3. En premier lieu, pour prendre la décision du 1er octobre 2021, la direction régionale de l'économie, de l'emploi, du travail et des solidarités (DRIEETS) s'est fondée sur le motif selon lequel la société Raiz avait eu un recours massif au dispositif d'activité partielle prévu par les dispositions de l'article R. 5122-1 précitées du code du travail, au regard de la baisse limitée de son chiffre d'affaires et en l'absence de fermeture administrative. Par suite, les développements des parties relatifs aux demandes de régularisation liées aux périodes de congés payés non pris par les salariés de la société placées en activité partielle et sur l'inéligibilité de Mme A, au dispositif d'activité partielle du fait de son statut de cadre dirigeant, qui ne constituent pas les motifs des décisions attaquées, ne sont pas opérants. Les moyens tirés de l'erreur de droit doivent être écartés.

4. En second et dernier lieu, la société requérante soutient que les demandes de mise en activité partielle de ses salariés sur la période de juin 2020 à avril 2021 sont justifiées au regard des circonstances exceptionnelles résultant des incertitudes liées à la pandémie de Covid-19 après le déconfinement et la reprise difficile du secteur d'activité de la communication évènementielle, contexte qui a entraîné une baisse de son chiffre d'affaires. Il ressort toutefois des pièces du dossier que le chiffre d'affaires annuel de la société n'a connu qu'une baisse annuelle de 0,67 % en 2020 comparé à la situation de 2019, la société n'apportant aucun élément comptable au soutien de ses allégations sur une baisse de son chiffre d'affaires sur l'année 2021 de 50% par rapport à 2019. En outre, si la société fait valoir que sur la période de juin 2020 à avril 2021, elle pouvait placer ses salariés en activité partielle car son secteur d'activité présentait des difficultés liées aux circonstances exceptionnelles de la crise sanitaire, elle ne l'établit pas. Le moyen tiré de l'erreur d'appréciation ne peut, dès lors, qu'être écarté.

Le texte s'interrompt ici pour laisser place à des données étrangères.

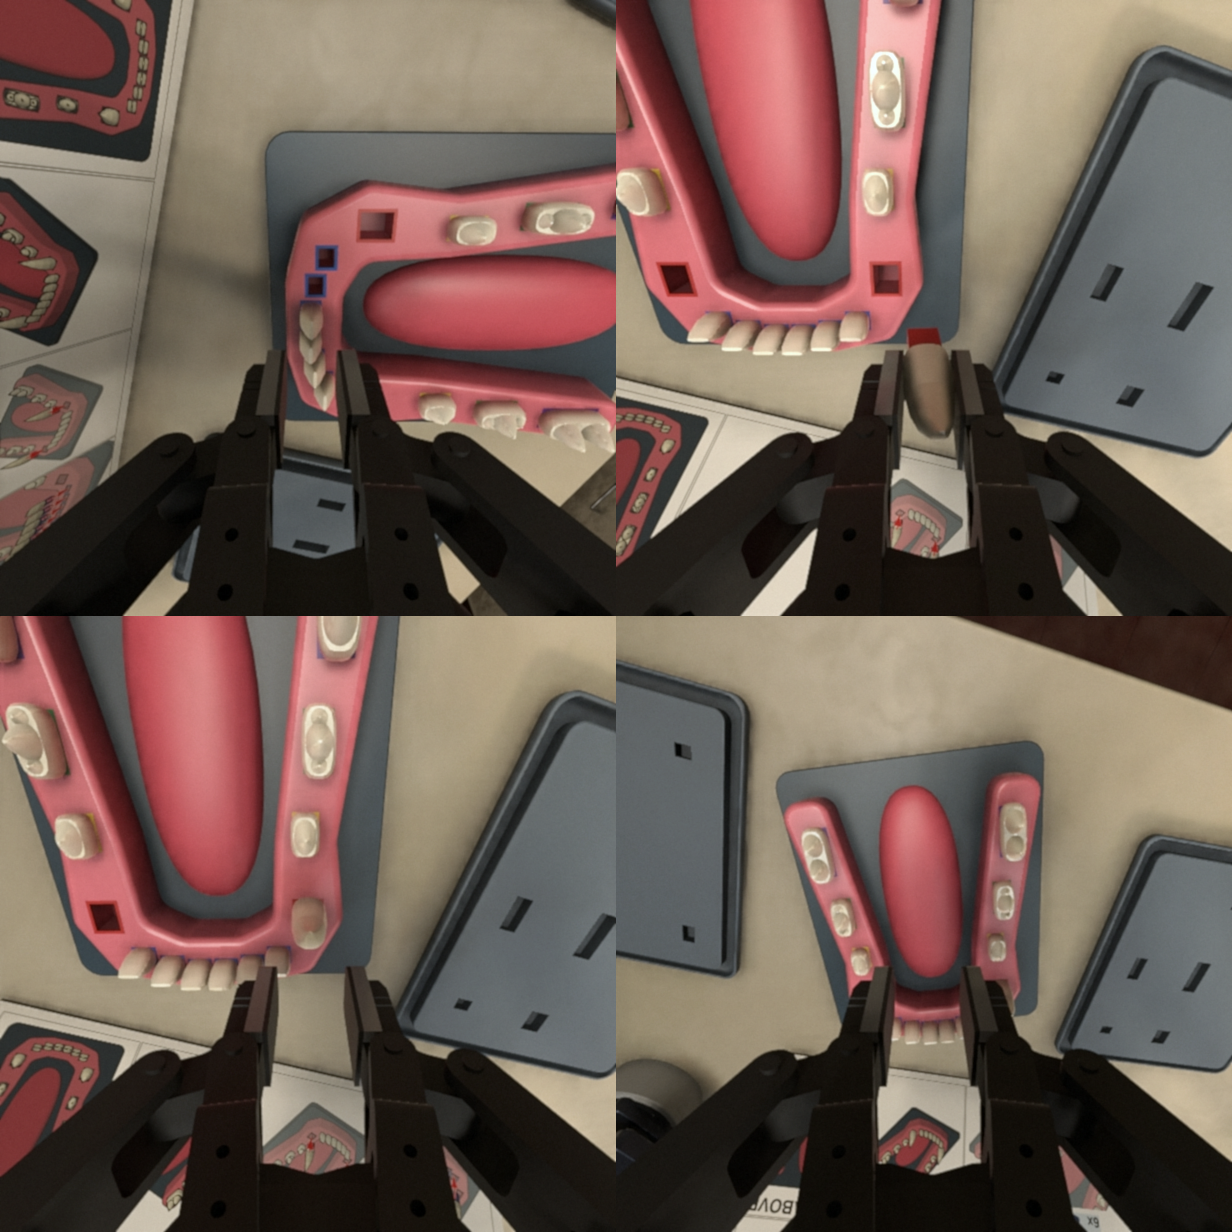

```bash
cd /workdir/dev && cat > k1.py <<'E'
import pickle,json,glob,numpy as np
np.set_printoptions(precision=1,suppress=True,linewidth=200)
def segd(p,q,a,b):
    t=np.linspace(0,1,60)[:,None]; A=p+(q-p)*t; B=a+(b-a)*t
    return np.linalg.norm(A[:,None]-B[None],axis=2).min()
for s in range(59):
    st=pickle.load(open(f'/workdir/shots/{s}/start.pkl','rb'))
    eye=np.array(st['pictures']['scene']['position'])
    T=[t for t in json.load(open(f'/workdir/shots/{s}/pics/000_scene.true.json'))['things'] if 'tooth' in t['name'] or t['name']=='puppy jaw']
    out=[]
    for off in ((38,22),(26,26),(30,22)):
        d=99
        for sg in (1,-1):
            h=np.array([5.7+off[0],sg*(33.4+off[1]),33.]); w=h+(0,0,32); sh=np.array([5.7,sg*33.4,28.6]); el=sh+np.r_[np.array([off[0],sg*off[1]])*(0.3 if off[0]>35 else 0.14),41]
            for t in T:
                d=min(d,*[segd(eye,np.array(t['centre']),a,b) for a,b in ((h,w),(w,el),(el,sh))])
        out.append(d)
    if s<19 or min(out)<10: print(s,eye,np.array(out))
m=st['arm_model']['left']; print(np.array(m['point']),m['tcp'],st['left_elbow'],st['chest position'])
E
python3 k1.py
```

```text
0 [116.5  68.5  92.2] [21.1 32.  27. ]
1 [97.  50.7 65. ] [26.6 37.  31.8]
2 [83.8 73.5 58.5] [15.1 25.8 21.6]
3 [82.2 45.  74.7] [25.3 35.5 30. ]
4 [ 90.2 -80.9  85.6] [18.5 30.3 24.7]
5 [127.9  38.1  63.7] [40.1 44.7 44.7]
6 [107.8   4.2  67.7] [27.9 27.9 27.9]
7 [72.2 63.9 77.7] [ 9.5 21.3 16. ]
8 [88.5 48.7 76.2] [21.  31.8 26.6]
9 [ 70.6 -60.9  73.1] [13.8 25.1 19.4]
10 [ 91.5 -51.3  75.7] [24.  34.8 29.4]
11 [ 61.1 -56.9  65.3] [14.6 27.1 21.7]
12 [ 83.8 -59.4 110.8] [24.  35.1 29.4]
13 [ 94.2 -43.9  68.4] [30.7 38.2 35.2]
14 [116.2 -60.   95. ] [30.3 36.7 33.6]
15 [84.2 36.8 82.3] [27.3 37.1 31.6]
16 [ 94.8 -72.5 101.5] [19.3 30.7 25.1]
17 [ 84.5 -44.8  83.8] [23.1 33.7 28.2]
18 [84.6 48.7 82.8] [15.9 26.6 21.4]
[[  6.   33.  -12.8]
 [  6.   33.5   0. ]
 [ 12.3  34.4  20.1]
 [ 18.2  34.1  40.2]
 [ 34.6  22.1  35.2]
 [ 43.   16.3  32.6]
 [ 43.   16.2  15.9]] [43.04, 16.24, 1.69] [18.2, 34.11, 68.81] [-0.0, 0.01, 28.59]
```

5. Il résulte de tout ce qui précède et sans qu'il soit besoin d'examiner la fin de non-recevoir opposée en défense, que la requête de la société Raiz doit être rejetée, y compris ses conclusions présentées sur le fondement de l'article L. 761-1 du code de justice administrative.

D E C I D E :

Article 1er : La requête de la SELARL Bdr et Associés en la personne de Me Rey agissant en qualité de liquidateur judiciaire de la société Raiz, est rejetée.

Article 2 : Le présent jugement sera notifié à la SELARL Bdr et Associés en la personne de Me Rey agissant en qualité de liquidateur judiciaire de la société Raiz, et à la ministre du travail, de la santé et des solidarités.

Copie en sera faite, pour information, à la direction régionale de l'économie, de l'emploi, du travail et des solidarités.

Délibéré après l'audience du 28 mars 2024, à laquelle siégeaient :

Mme Salzmann, présidente,

Mme Armoët, première conseillère,

Mme Guglielmetti, conseillère.

Rendu public par mise à disposition au greffe le 11 avril 2024.

La rapporteure,

S. GUGLIELMETTI

La présidente,

M. SALZMANN Le greffier,

Y. FADEL

La République mande et ordonne à la ministre du travail, de la santé et des solidarités, en ce qui la concerne et à tous commissaires de justice à ce requis en ce qui concerne les voies de droit commun, contre les parties privées, de pourvoir à l'exécution du présent jugement.